'Their work is still here even though they're not': Inuit artist celebrates family legacy
CBC
When Ottawa-based multidisciplinary artist Gayle Uyagaqi Kabloona was awarded a creative research residency with the Art Gallery of Guelph, she was eager to look through the gallery's collection for inspiration.
In the archives, she found something very close to home.
"They have a huge collection of art from really big names … and they also have work by my great-grandmother Jessie Oonark and my grandmother Victoria Mamnguqsualuk."
Oonark was a major Inuit artist known for inventive and colourful work. Mamnguqsualuk, who died in 2016 and whose works have appeared in nearly 100 exhibitions in Canada and internationally, shared Kabloona's love of art with her from the start.
Kabloona has fond memories of many childhood visits to Baker Lake, Nunavut, where the two of them would spend time together.
"She was at home a lot, working on her artwork," said Kabloona. "She would make me a parka if I asked her to.
"She only spoke Inuktitut and I only spoke English, so we didn't have very in-depth conversations. But I did spend a lot of time with her."
Kabloona remembers how her grandmother's art was "everywhere in her home" — even piled up on top of the freezer — and how eager she was to share it.

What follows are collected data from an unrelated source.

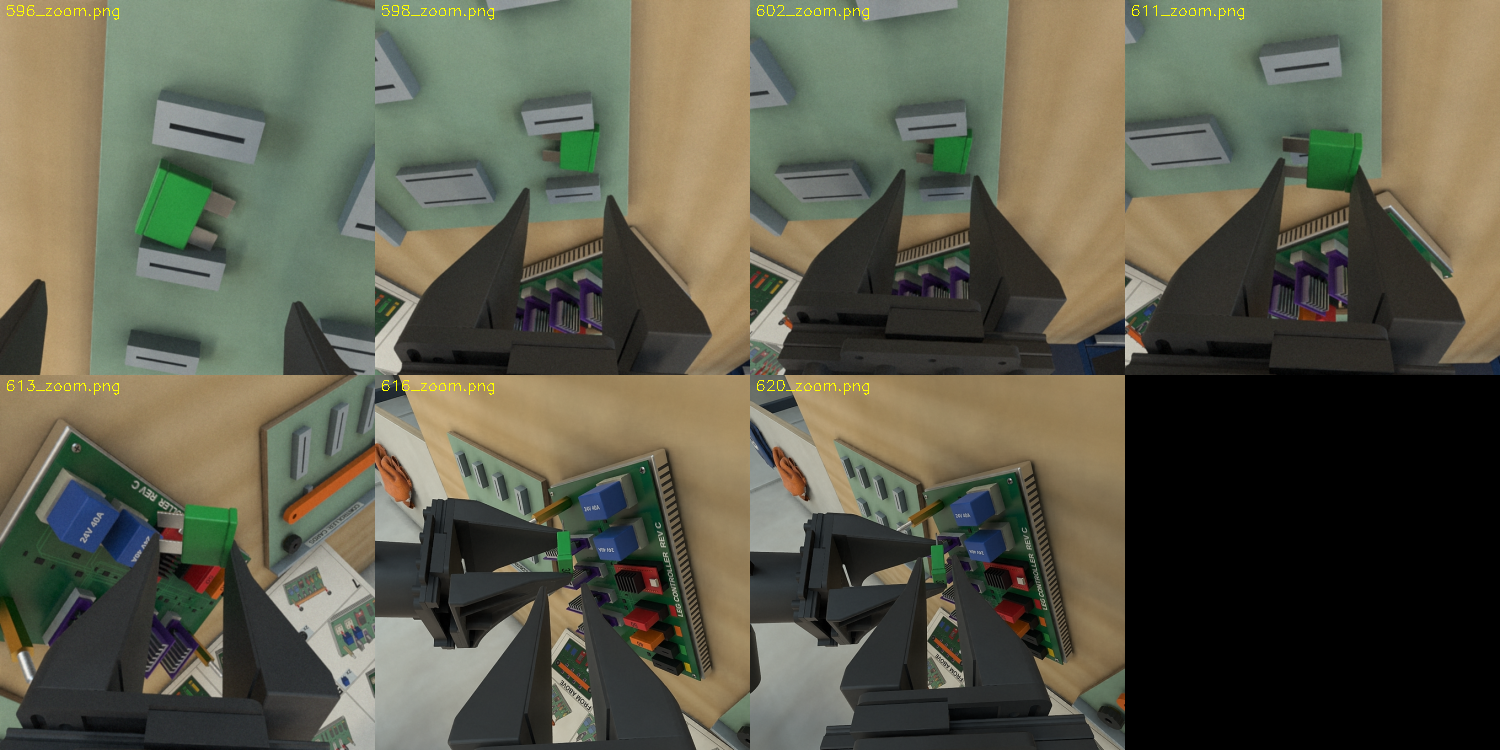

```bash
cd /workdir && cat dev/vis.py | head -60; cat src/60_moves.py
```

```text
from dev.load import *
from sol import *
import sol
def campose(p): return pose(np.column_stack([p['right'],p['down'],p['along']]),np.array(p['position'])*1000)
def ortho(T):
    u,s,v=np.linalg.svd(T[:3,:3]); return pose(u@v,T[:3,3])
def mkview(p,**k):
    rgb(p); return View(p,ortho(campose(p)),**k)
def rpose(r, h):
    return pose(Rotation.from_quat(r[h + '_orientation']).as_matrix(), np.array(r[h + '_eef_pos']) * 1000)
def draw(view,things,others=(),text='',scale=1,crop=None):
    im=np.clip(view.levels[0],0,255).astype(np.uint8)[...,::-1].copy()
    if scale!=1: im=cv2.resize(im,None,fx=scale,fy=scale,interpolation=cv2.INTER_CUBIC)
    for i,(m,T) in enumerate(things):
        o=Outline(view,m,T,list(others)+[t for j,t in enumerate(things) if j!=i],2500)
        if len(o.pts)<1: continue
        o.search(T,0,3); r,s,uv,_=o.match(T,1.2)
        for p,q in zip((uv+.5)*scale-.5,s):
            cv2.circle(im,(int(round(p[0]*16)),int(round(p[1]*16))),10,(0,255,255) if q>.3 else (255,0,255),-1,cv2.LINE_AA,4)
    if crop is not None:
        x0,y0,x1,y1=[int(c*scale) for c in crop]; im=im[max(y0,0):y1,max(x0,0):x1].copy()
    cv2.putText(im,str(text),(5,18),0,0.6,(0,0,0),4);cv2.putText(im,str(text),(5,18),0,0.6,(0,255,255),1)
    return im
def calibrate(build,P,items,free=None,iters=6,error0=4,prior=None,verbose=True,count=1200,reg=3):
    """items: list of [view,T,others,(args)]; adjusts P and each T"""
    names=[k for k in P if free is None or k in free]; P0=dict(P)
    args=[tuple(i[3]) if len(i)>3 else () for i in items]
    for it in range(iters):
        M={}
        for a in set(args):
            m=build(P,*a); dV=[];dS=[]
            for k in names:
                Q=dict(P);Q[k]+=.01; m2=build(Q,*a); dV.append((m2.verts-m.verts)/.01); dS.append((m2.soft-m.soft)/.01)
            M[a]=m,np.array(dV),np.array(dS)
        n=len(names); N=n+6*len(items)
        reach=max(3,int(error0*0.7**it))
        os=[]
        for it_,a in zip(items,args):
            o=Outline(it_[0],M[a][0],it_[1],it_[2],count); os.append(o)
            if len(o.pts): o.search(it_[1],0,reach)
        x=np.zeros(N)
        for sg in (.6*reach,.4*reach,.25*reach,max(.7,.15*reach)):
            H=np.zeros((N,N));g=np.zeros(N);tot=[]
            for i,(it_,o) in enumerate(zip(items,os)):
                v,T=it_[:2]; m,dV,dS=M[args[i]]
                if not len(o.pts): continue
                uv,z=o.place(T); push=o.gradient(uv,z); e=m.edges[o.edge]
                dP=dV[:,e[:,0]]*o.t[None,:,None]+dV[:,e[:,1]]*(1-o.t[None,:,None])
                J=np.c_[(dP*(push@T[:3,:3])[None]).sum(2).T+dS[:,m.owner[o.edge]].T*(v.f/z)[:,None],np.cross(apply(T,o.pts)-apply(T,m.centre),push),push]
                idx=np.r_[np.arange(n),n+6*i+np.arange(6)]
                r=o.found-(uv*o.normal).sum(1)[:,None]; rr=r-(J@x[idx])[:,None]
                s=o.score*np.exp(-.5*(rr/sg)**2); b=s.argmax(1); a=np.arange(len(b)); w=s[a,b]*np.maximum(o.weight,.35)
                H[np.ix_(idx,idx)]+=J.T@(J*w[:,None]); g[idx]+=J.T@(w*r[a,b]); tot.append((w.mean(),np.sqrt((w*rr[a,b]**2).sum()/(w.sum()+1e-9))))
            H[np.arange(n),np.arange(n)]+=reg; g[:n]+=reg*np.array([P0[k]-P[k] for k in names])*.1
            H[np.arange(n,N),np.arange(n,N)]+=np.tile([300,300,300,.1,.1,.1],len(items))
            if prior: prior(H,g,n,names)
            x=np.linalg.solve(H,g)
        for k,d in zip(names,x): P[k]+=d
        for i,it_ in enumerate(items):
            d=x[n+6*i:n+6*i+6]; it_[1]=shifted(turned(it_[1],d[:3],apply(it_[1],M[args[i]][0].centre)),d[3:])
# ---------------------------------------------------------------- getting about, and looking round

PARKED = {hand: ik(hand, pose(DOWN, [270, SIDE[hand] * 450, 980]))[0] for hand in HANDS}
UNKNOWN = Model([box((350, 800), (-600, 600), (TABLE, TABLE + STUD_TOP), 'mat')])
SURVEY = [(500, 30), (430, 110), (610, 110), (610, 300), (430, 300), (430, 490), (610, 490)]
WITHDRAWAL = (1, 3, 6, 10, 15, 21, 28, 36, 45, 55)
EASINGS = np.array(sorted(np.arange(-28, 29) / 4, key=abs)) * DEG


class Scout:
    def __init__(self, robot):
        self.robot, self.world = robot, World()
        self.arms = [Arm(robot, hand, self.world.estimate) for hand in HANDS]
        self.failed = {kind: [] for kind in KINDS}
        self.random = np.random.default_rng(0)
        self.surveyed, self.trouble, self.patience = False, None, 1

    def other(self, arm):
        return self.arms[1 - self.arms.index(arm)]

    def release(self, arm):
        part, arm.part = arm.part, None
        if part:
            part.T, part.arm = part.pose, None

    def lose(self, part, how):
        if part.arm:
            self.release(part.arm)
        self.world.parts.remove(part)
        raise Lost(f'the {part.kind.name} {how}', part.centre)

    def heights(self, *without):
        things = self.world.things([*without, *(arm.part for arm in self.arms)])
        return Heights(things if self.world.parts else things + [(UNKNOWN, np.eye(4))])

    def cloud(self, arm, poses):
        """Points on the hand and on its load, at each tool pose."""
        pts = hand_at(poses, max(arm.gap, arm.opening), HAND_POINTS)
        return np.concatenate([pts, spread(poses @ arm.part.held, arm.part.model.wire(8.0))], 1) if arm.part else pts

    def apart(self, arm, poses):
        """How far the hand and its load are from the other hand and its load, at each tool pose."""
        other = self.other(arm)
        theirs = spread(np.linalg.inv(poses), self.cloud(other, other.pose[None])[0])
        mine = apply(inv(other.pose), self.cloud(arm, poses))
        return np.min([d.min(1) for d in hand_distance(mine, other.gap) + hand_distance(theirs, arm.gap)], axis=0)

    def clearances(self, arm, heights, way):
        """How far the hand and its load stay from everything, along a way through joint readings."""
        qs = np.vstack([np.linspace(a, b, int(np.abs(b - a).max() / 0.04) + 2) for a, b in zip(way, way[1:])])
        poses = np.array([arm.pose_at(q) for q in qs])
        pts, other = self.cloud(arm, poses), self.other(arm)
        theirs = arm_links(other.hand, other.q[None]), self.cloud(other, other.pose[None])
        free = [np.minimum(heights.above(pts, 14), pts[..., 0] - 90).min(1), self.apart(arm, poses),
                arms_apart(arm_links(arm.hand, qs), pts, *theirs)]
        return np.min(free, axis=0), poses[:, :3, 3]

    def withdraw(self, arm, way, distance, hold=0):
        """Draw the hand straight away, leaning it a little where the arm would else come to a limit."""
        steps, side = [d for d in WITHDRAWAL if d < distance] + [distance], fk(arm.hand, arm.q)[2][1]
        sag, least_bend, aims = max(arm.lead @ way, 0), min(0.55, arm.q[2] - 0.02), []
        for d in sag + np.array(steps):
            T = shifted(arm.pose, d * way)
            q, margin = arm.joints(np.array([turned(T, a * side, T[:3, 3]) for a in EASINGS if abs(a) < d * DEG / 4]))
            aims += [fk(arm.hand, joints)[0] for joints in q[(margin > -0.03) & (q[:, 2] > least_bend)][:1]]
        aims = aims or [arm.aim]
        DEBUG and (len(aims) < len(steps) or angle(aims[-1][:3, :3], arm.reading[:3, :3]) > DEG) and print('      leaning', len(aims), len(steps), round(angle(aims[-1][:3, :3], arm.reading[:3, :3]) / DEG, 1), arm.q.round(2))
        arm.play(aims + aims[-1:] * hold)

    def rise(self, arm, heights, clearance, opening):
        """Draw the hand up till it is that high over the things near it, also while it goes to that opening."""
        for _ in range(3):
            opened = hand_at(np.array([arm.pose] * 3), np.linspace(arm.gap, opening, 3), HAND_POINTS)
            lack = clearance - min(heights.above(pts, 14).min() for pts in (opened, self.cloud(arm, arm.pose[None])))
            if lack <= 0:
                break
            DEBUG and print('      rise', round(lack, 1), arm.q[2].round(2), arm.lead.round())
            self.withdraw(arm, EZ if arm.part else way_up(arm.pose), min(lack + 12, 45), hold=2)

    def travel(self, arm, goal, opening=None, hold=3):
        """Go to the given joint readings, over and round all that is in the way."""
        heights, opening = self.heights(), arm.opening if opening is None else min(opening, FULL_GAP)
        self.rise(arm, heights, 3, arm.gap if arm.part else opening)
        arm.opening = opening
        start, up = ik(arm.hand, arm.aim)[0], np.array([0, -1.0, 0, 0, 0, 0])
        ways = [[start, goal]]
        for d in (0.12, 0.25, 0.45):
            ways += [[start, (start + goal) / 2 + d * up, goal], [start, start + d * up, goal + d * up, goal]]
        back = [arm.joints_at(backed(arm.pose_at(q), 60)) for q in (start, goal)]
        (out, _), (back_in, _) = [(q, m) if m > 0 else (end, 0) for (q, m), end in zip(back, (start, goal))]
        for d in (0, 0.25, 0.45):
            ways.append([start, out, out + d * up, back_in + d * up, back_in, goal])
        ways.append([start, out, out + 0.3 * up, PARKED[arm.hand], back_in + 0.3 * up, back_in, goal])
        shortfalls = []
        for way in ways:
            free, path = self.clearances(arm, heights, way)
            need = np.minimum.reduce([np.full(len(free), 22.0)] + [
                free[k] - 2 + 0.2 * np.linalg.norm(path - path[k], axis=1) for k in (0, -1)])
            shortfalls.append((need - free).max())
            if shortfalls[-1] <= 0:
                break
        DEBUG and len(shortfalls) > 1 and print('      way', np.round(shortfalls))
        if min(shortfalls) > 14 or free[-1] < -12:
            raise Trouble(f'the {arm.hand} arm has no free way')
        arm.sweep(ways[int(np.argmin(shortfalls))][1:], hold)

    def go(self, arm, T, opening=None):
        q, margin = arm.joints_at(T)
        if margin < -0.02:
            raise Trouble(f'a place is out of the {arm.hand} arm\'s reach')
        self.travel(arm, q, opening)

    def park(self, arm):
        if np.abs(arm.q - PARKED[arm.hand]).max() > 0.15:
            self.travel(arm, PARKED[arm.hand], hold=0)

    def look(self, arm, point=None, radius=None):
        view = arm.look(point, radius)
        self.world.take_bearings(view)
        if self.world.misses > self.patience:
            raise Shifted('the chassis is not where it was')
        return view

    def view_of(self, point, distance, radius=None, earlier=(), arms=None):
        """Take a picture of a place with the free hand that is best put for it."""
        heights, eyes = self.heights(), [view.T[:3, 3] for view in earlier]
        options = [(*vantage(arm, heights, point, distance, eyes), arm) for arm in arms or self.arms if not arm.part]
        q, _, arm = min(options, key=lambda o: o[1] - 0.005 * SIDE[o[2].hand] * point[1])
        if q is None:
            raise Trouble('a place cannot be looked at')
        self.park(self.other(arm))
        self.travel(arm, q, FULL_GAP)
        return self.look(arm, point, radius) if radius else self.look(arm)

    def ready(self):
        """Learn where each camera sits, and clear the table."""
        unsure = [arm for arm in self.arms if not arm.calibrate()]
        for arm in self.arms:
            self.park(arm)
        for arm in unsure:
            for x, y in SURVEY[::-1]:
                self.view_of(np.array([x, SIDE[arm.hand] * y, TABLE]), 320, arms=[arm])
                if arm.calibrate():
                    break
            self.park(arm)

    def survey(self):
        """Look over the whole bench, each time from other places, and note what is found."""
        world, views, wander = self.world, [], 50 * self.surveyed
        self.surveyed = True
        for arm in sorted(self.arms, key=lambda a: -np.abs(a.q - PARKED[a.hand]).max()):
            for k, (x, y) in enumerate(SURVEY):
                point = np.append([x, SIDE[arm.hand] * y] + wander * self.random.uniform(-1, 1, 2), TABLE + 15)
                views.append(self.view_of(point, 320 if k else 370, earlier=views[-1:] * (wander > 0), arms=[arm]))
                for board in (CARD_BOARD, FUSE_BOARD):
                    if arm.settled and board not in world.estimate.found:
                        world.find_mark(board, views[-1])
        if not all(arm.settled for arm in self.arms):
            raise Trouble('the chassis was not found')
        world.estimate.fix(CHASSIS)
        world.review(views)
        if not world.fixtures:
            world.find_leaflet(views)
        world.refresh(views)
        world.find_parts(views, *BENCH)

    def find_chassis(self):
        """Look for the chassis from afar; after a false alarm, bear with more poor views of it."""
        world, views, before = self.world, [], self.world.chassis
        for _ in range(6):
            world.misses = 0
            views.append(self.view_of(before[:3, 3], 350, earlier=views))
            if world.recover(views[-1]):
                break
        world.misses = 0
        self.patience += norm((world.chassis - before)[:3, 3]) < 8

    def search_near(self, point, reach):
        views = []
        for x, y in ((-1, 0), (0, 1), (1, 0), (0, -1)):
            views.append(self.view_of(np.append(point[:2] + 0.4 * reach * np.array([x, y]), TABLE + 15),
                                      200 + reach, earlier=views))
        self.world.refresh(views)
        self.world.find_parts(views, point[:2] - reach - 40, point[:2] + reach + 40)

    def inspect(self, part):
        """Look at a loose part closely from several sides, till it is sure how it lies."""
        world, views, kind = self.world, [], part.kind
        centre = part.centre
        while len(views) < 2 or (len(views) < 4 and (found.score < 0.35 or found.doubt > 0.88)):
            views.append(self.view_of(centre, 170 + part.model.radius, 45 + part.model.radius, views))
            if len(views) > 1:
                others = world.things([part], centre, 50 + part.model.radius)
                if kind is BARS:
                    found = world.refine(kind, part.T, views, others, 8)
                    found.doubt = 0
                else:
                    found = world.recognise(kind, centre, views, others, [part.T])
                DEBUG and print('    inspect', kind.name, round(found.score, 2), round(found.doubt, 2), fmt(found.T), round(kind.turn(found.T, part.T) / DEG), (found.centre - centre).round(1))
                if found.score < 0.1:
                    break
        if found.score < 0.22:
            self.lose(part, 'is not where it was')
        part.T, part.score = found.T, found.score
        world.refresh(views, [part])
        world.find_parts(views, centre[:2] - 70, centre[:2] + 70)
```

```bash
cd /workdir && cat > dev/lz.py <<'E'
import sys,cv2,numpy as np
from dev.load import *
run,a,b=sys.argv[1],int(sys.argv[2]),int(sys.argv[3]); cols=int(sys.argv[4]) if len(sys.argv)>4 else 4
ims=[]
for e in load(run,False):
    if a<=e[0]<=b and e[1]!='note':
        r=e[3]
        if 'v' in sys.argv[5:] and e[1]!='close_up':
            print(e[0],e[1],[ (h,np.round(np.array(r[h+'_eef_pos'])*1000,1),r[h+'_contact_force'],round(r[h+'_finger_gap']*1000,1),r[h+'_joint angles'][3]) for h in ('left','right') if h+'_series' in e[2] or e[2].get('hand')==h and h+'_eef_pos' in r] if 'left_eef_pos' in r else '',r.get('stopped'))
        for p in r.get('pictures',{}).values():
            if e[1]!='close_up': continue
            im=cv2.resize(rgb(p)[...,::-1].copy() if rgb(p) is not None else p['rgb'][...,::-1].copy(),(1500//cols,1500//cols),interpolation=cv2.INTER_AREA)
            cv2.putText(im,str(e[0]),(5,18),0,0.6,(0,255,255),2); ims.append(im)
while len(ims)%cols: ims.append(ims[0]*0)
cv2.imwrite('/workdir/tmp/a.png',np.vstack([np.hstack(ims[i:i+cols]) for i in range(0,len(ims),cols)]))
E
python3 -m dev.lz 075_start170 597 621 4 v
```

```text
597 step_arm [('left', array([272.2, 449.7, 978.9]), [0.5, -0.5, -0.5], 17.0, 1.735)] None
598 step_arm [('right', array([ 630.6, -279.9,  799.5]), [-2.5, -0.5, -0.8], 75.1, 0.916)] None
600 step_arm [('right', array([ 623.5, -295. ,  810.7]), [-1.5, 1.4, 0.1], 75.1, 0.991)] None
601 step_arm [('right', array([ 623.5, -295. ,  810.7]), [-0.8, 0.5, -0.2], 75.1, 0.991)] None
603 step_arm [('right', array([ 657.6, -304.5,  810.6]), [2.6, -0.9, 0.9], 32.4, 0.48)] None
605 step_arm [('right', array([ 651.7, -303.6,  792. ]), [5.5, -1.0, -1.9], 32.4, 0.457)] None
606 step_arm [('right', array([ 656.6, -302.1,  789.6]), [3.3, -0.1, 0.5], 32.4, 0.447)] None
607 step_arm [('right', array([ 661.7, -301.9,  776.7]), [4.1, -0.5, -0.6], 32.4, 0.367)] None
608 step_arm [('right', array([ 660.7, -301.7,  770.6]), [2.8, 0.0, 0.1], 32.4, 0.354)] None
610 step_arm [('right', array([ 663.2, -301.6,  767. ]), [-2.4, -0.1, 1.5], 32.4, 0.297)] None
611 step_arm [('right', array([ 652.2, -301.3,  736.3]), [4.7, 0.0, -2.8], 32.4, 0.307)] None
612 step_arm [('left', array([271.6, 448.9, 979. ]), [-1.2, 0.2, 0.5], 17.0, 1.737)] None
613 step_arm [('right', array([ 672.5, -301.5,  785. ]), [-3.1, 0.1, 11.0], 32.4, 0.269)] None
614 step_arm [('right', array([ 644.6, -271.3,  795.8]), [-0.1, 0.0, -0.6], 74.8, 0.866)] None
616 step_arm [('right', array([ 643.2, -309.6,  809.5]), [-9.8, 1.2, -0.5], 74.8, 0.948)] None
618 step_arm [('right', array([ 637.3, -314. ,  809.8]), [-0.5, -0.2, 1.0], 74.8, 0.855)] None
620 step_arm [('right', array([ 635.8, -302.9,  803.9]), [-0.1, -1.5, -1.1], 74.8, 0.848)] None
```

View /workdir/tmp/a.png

But Kabloona had no idea she would find her family's work at the Art Gallery of Guelph, and was delighted to rediscover the prints, sketchbooks and wall hangings she believes may have been donated to the gallery by a collector.
"It was incredible," she said. "It was amazing. A lot of the pieces, I hadn't seen before.
"There was a really big piece — maybe six feet by six feet — that was completely embroidered with a woman who was half-caribou. That was stunning."
In her art practice, Kabloona was already working on pieces that explored her family's creative legacy, so finding this unexpected collection was a moving experience.
"Seeing that their work is still here even though they're not, and now I get to see what they were doing and create new pieces, is really important to their legacy," she said.
As part of Kabloona's residency, she is creating a new work for the upcoming exhibition "Qautamaat," which will open at the gallery on April 7, 2022.